Texto de Érika Pellegrino.*
Anatomia é um conhecimento básico, que aprendemos de maneira mais intensiva no primeiro ano da faculdade de medicina, apesar de retornarmos ao tema o tempo todo durante o curso. Era a matéria que eu mais odiava, muito técnica, milhares de nomezinhos de origem grega ou latina pra criar todo um novo vocabulário e entendimento sobre o corpo que eu sabia que ia usar muito pouco na minha carreira de psiquiatra. Digo isso para me desculpar de antemão por alguma imprecisão ou dificuldade de passar o conhecimento. Não sou uma especialista e também não espero que esta pequena contribuição seja capaz de esclarecer toda a questão da anatomia feminina, já que com livros cheios de descrições e desenho, professores do lado, mesas com cadáveres e peças anatômicas dissecadas já era difícil entender o que ficava onde e para que.

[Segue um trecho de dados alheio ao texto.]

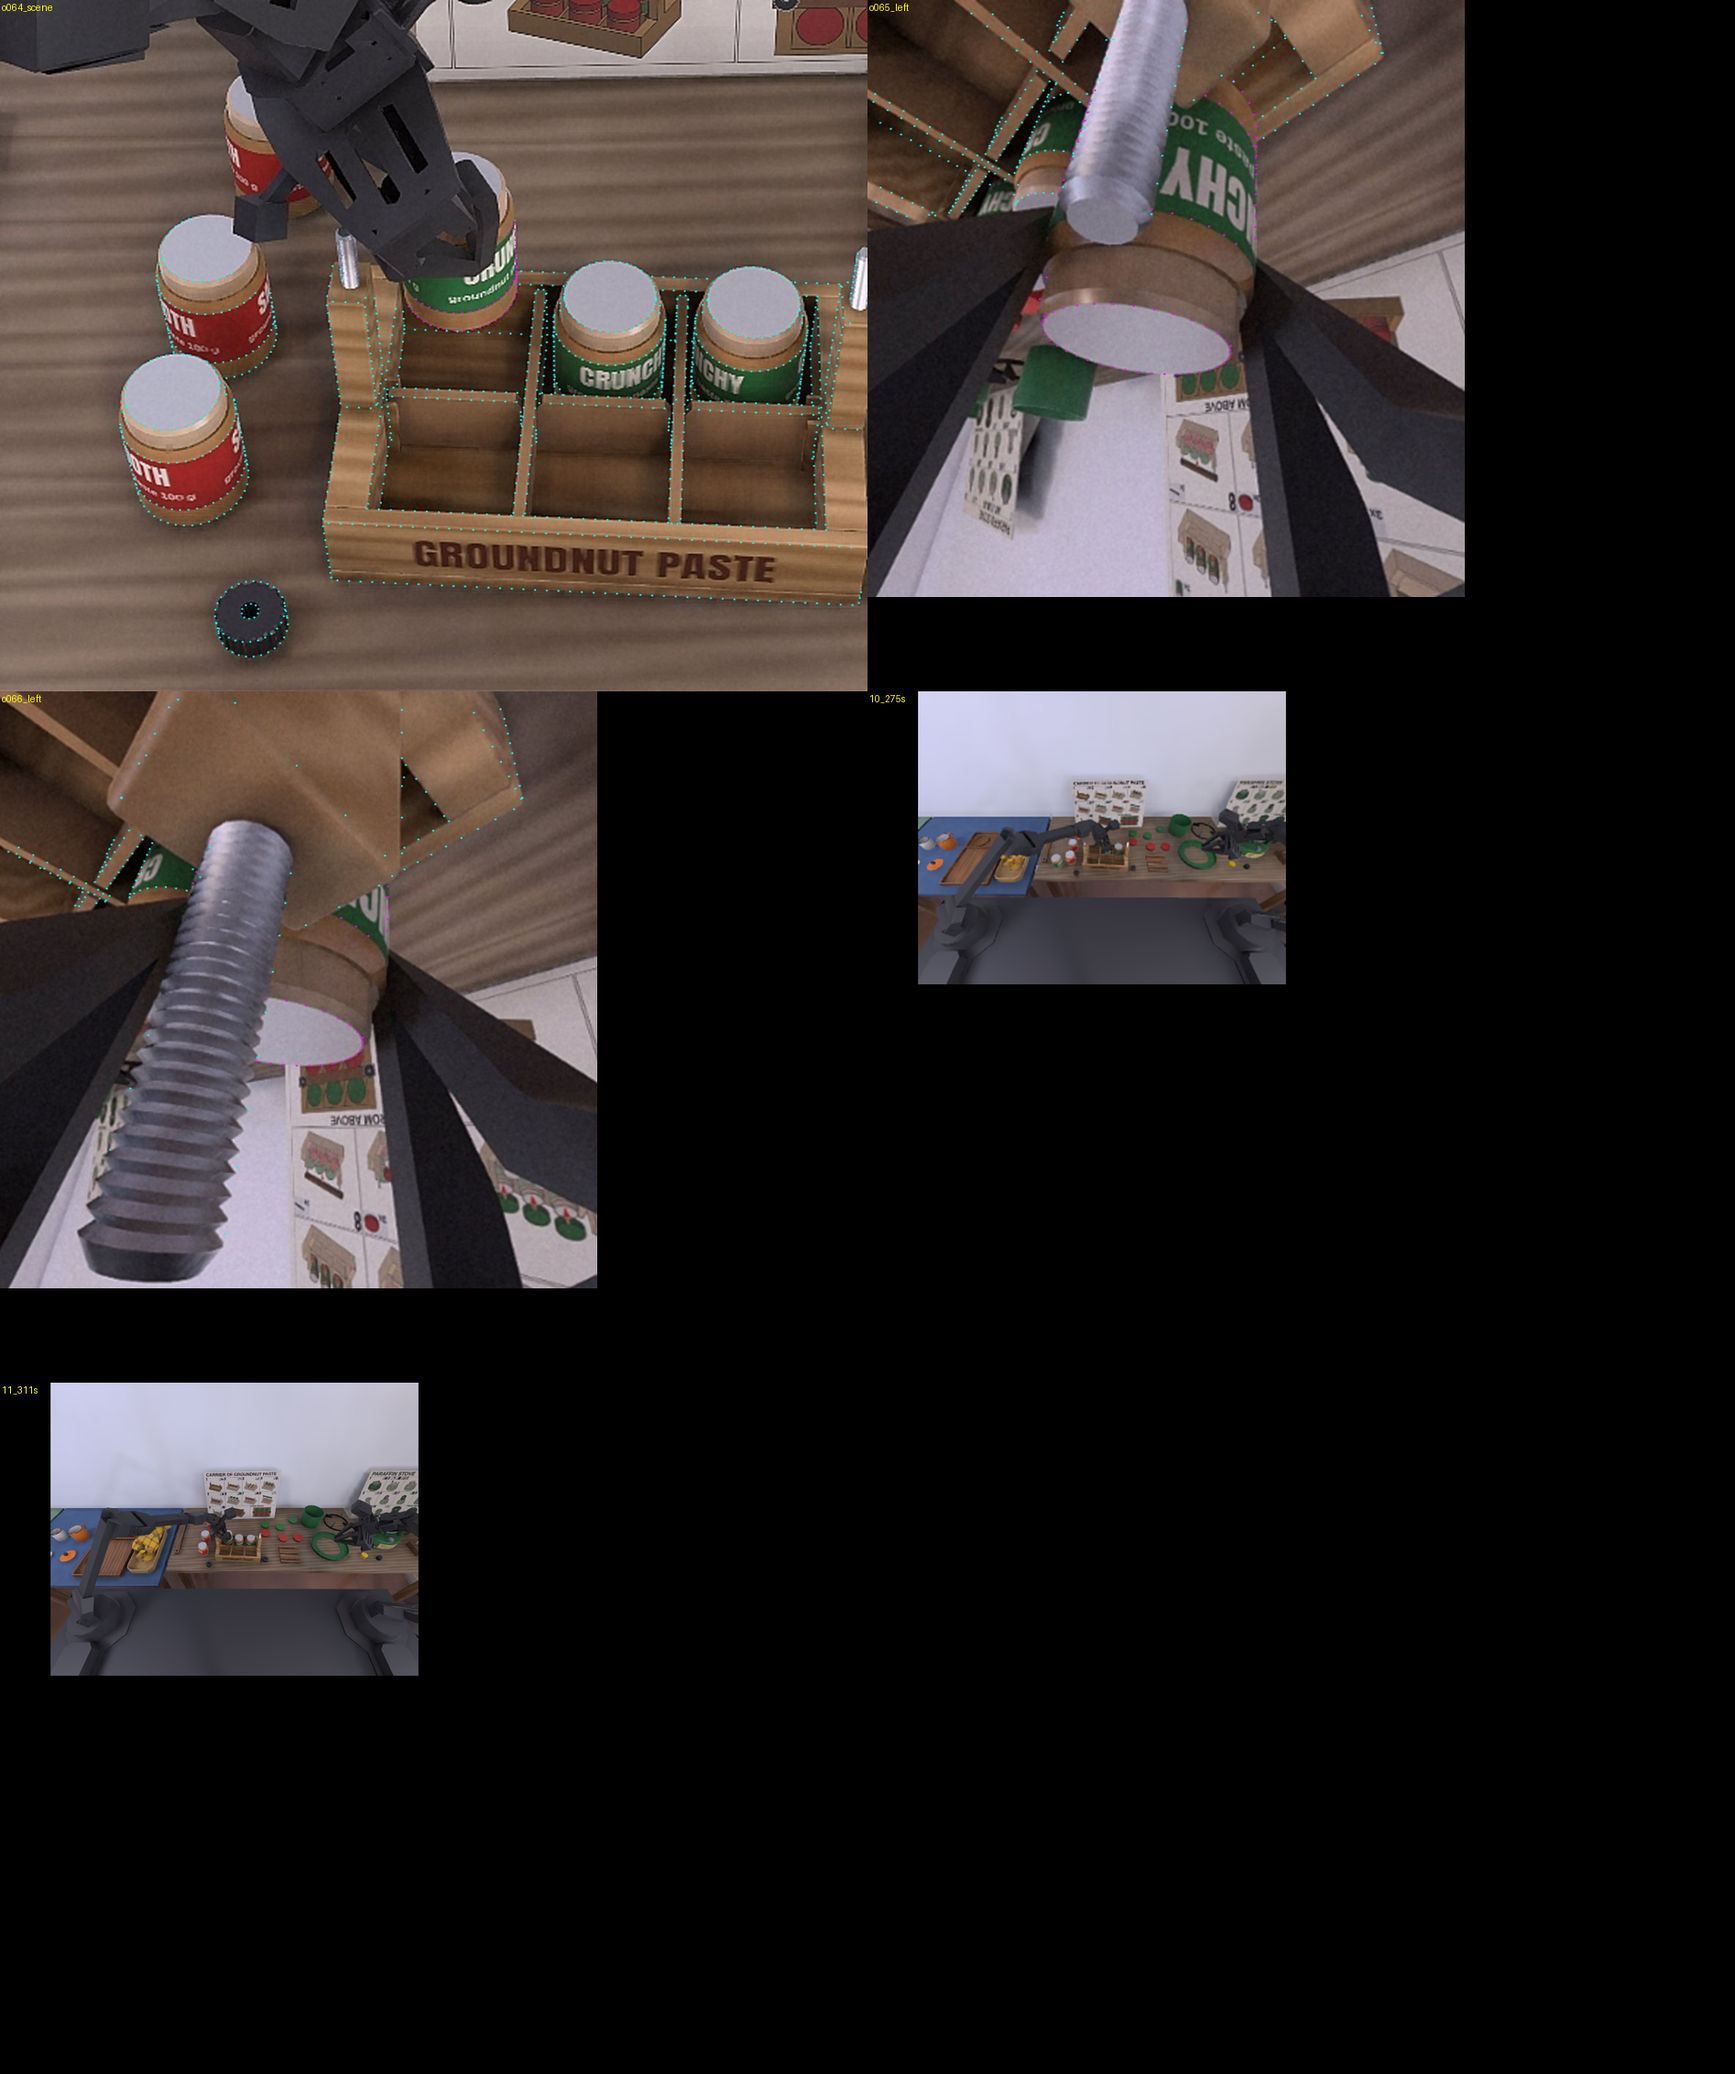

Bom, então para que me proponho a escrever um texto que talvez seja de difícil compreensão sobre um assunto que nem gosto? Porque conhecimento é valioso, e o conhecimento sobre os nossos corpos é essencial –- nos dá poder sobre quem somos, como funcionamos, porque as coisas acontecem de determinada forma. Só assim dá pra questionar e não aceitar o que é colocado como verdade e realmente se apoderar do corpo com propriedade.
Começando do começo
Durante o desenvolvimento embrionário, até por volta de 7 semanas, todo mundo é igual, não dá pra “saber o sexo” (anatômico) ainda. Conforme a presença e expressão de certos genes e hormônios, a maioria dos embriões vai ter o tecido da região genital diferenciado em feminino ou masculino. Uma outra parte apresentará alguma alteração nessa diferenciação pelos mais diversos motivos, e a medicina vai chamar isso de intersexo; nesses casos não dá pra dizer, só olhando externamente, se o sexo anatômico é masculino ou feminino. Isso tem uma série de implicações que não vai dar tempo de discutir aqui, quem sabe em outro post.
Mas o que nos importa para o assunto de hoje é: o que a sociedade e a medicina vai chamar de meninos e meninas na verdade têm órgãos correspondentes, derivados de um desenvolvimento divergente (porém análogo) de um tecido que era comum. Vocês já repararam que na parte de baixo do pênis tem um prega (chamada rafe), assim como no meio dos testículos? Pois é, porque aquilo era separado e se uniu, e uma marca é deixada “no meio do caminho”. A mesmíssima estrutura vai formar a bolsa escrotal no masculino e os grandes lábios no feminino; o corpo do pênis no masculino e os pequenos lábios no feminino; a glande do pênis no masculino e o clitóris no feminino.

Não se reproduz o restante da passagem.